Sermons

Summary: An expository message on the glory of the incarnation with direct application to everyday life.

Introduction

One of the biggest hit singles of the 1990’s was a song by Joan Osborne called “One of Us.” The song earned 7 Grammy Award nominations. It’s a song of spiritual questioning and about conceiving of God in a modern age. The chorus says, “What if God was one of us? Just a slob like one of us? Just a stranger on a bus, trying to make his way home.” It was reported that when the song first began playing, radio stations where inundated with calls from listeners who were enamored by the idea that God would become one of us. That God would actually show up on our planet dressed in the frail clothing of our humanity. The full words of that song may seem irreverent and certainly the lyrics lack theological precision but they do capture in a secular hit, the heart of Christmas and the heart of the Gospel.
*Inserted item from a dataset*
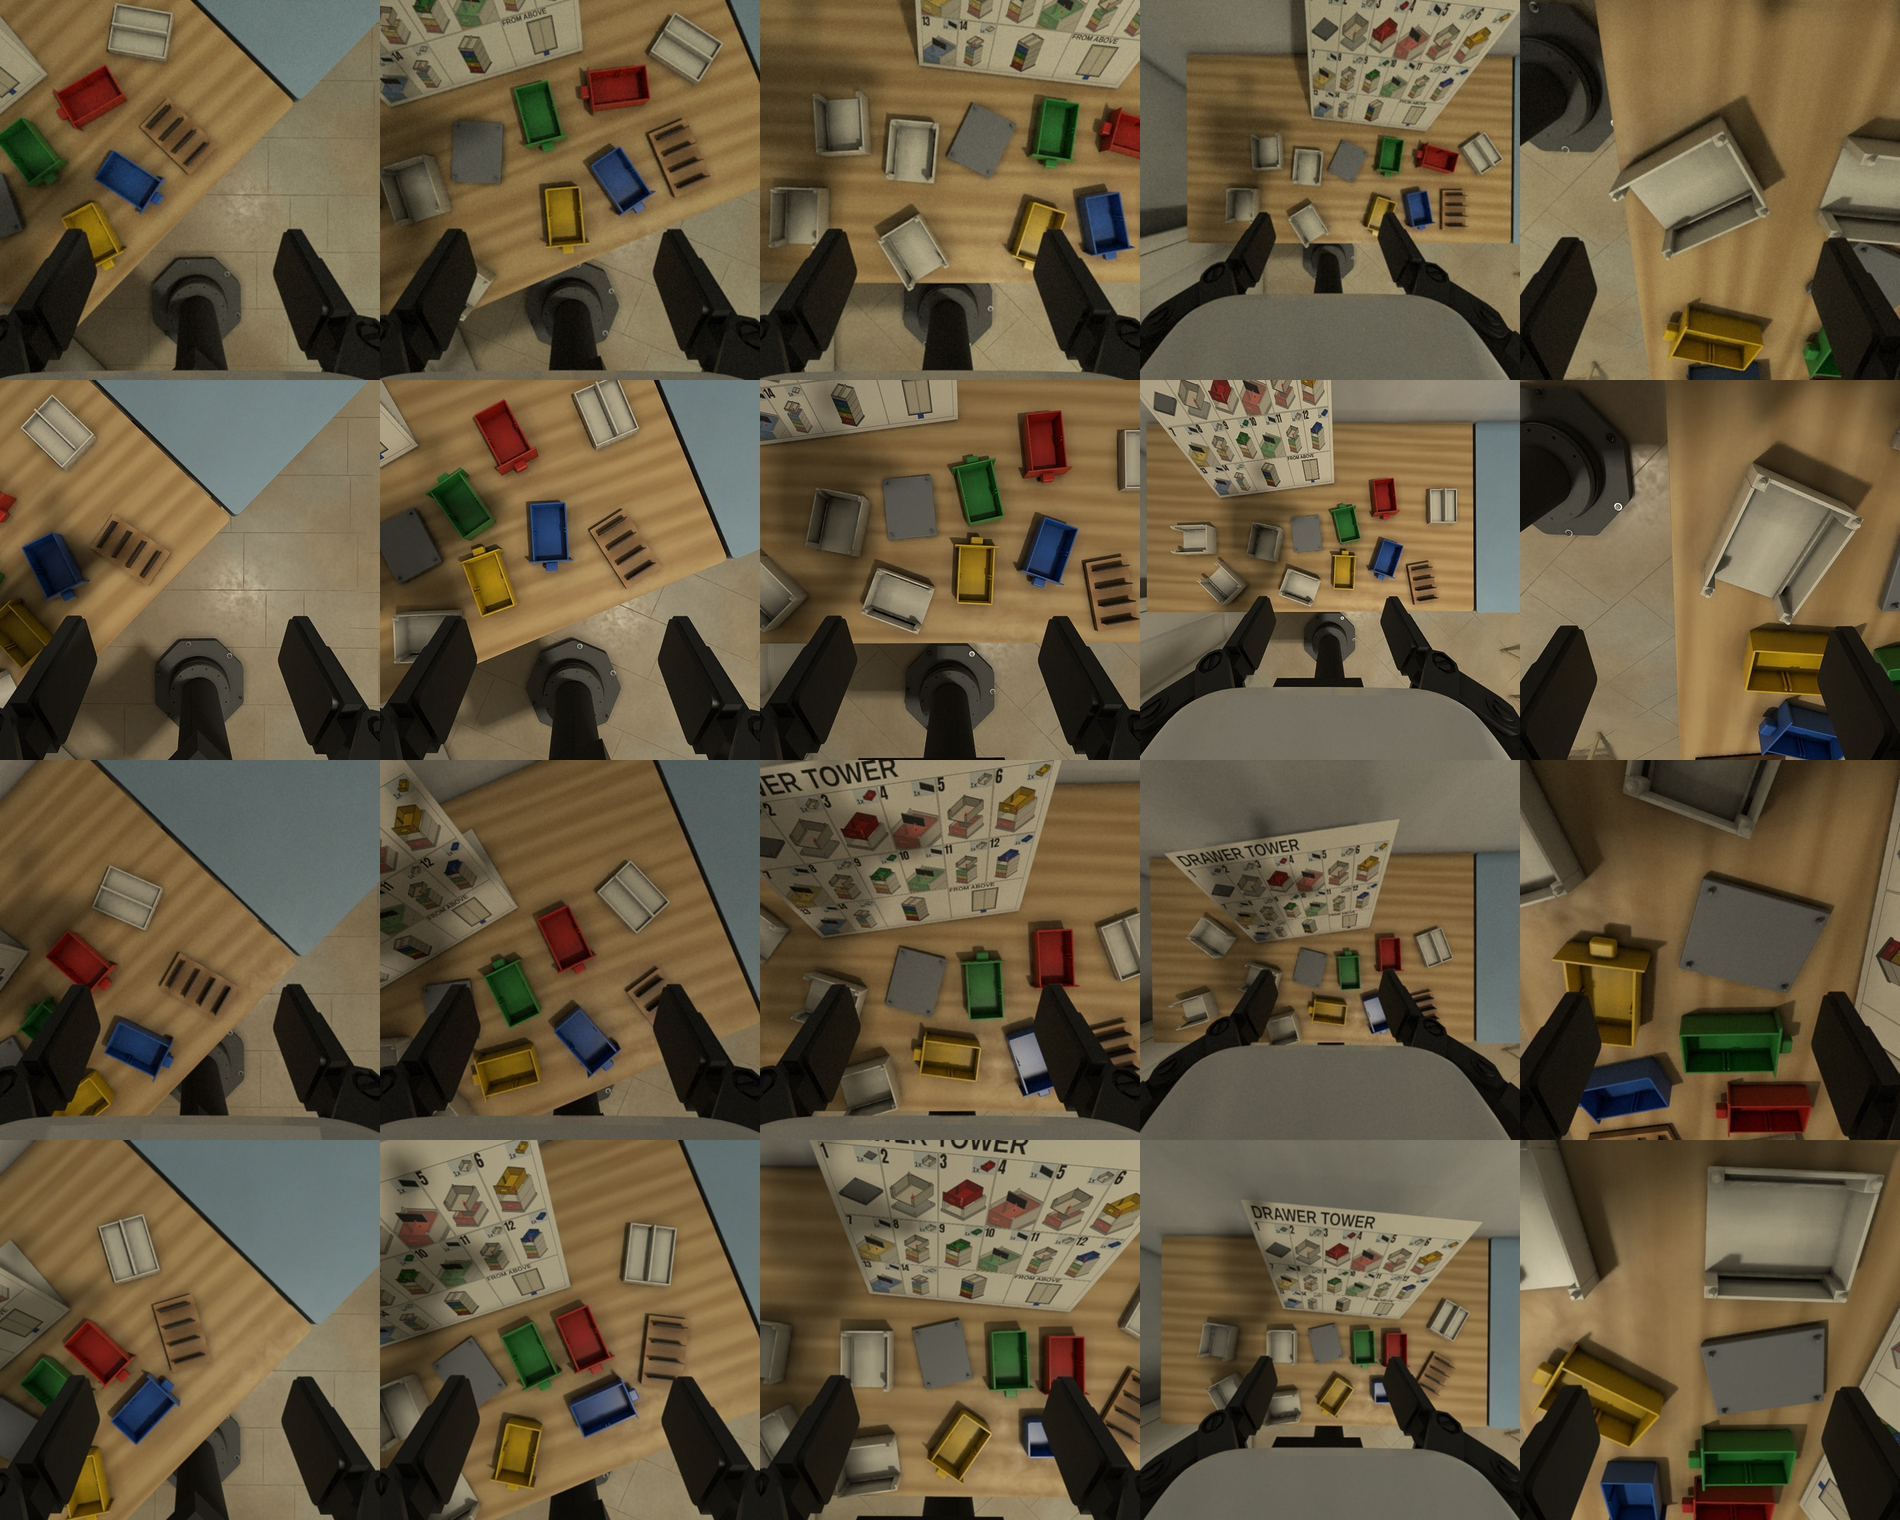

This morning we are going to examine the Christmas story. Not from the earthly perspective of Matthew or Luke’s Gospel but from the Heavenly perspective of the Gospel of John. In John chapter 1, verses 1-18 we find a poetic description of what Christmas is all about. It is an explanation of God becoming a man. Theologians call it the incarnation.

Proposition: This morning we’ll discuss six observations from this passage and discover how these truths can transform our lives, not just at Christmas, but every day that we live.

Prayer

Heavenly Father, this morning we look back to the miracle of Christ’s coming. That you so loved us that you sent your only begotten Son into the world to redeem us. Let us never lose the wonder of your love for lost, wayward and God-rejecting people. A love that was so great that you came to earth in Christ, to walk among us, to die in our place, so that we could be in an eternal relationship with you. Enable the truth of the incarnation change us today. In Jesus name we ask this. Amen.

Body

Let’s look at John chapter one, beginning with the first verse. John 1:1-2 “In the beginning was the Word, and the Word was with God, and the Word was God. He was in the beginning with God.”

First Compliment: The first observation we can make from this passage is that the Word is God. To the Jewish mind a word was far more than a sound. A word was something which had an active and independent existence and which actually went out from its speaker to do things. It was fearfully alive and as real and deadly as a bullet. This concept is seen in Isaiah 55:11. God says, “So shall My word be that goes forth from My mouth; it shall not return to Me void, but it shall accomplish what I please, and it shall prosper in the thing for which I sent it.” You could see it as His Word being sent out on a mission and then coming back when it is completed to say, “mission accomplished.” A word almost had a life and identity of its own.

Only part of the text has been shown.